By executing a process including an operation defined by π3 · π2 by the arithmetic unit, the data set (C1, C2)
And a combination function π2 · for the data set (C1, C2).
means for generating the data set (M1, M2) by executing a process including an operation defined by π3 · π4 by the operation unit or the other operation unit. Program product. 4. A recording medium usable in a computer, wherein the recording medium is integrally formed therein and stores n-bit length data M1 and M2 each as n-bit length key data K2, K3. Computer-readable program code means for performing cryptographic conversion by an arithmetic unit into n-bit length data C2, the program code means comprising: adding π3 (A, B) to A, and adding A to key data K2. A process including an operation, a cyclic shift with the first number of bits, an additive operation with the key data K3, and a cyclic shift with the second number of bits different from the first is performed.
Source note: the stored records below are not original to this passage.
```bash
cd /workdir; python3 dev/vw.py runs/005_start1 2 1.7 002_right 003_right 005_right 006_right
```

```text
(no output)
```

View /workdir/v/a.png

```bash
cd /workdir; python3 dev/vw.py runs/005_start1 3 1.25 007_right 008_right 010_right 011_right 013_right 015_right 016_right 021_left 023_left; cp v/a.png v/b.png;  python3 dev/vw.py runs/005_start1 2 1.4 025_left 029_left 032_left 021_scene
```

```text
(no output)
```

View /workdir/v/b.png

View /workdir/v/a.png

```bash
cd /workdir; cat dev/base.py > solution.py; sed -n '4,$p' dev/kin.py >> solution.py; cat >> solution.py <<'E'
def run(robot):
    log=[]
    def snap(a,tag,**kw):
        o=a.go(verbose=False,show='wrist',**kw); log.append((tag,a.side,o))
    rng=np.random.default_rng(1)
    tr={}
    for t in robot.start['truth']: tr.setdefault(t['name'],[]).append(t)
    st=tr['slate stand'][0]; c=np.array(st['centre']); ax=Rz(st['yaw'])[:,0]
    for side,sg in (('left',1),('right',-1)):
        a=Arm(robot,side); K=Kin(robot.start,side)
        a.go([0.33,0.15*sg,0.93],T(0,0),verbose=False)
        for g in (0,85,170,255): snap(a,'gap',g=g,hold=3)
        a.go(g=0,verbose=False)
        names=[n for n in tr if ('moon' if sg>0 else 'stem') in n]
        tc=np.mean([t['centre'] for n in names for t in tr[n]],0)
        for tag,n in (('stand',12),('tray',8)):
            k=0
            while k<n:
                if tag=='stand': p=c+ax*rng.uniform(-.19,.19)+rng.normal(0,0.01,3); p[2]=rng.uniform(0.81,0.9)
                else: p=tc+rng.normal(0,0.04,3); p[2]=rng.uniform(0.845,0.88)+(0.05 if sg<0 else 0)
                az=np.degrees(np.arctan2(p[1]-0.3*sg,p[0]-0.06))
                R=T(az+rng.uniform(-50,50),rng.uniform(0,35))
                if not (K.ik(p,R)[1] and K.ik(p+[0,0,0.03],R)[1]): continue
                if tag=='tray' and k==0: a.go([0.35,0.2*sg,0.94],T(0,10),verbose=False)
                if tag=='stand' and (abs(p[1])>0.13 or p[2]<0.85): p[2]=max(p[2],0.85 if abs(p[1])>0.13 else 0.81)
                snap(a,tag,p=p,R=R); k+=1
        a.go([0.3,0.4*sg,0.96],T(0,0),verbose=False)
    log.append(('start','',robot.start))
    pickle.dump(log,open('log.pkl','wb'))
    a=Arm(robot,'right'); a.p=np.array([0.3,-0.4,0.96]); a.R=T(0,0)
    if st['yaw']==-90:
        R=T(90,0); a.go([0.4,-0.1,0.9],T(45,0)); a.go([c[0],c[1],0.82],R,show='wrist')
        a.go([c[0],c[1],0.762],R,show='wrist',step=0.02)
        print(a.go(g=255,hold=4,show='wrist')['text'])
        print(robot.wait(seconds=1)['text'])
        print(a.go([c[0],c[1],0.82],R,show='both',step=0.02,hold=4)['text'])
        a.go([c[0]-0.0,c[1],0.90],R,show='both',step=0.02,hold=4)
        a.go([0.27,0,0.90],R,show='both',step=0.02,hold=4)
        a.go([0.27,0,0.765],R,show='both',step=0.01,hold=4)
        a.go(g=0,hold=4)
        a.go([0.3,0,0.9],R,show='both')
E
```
When a function that outputs a set with the performed data is used as a function, an operation including an operation defined by a function π3 using the key data K2 and K3 is performed on the data set (M1, M2). Real Computer program product, characterized in that it comprises means for generating a set of data (M1, C2) by. 5. A computer-usable recording medium, wherein the recording medium is integrally formed therein and includes a π3
(A, B) is an addition operation of A, A and key data K2,
Data obtained by performing a process including a cyclic shift with a first number of bits, an addition operation with key data K3, and a cyclic shift with a second number of bits different from the first, and further performing an addition with B And performs a process including an operation defined by a function π3 on an n-bit data set (M1, M2) using n-bit key data K2 and K3, respectively. Data set (M
1, C2) by computer using the key data K2, K3, and computer readable program code means, the program code means comprising: addition operation of π3 (A, B) with 'B 'Is called a predetermined operation, and π4 (A, B) is A, an addition operation of A and key data K2, a cyclic shift by the first number of bits, and a key data K3. , And a process of outputting a set of data obtained by performing the predetermined operation with B, as a function of performing a process including a cyclic operation with a second number of bits different from the first. (M1, C2), the key data K2
Computer program product comprising means for generating the data set (M1, M2) by executing, by the arithmetic unit, a process including an operation defined by a function π4 by using the function and K3. . 6. The computer program according to claim 5, wherein said predetermined operation is an additive operation.
product. 7. The computer program product according to claim 6, wherein the addition operation as the predetermined operation is an exclusive OR.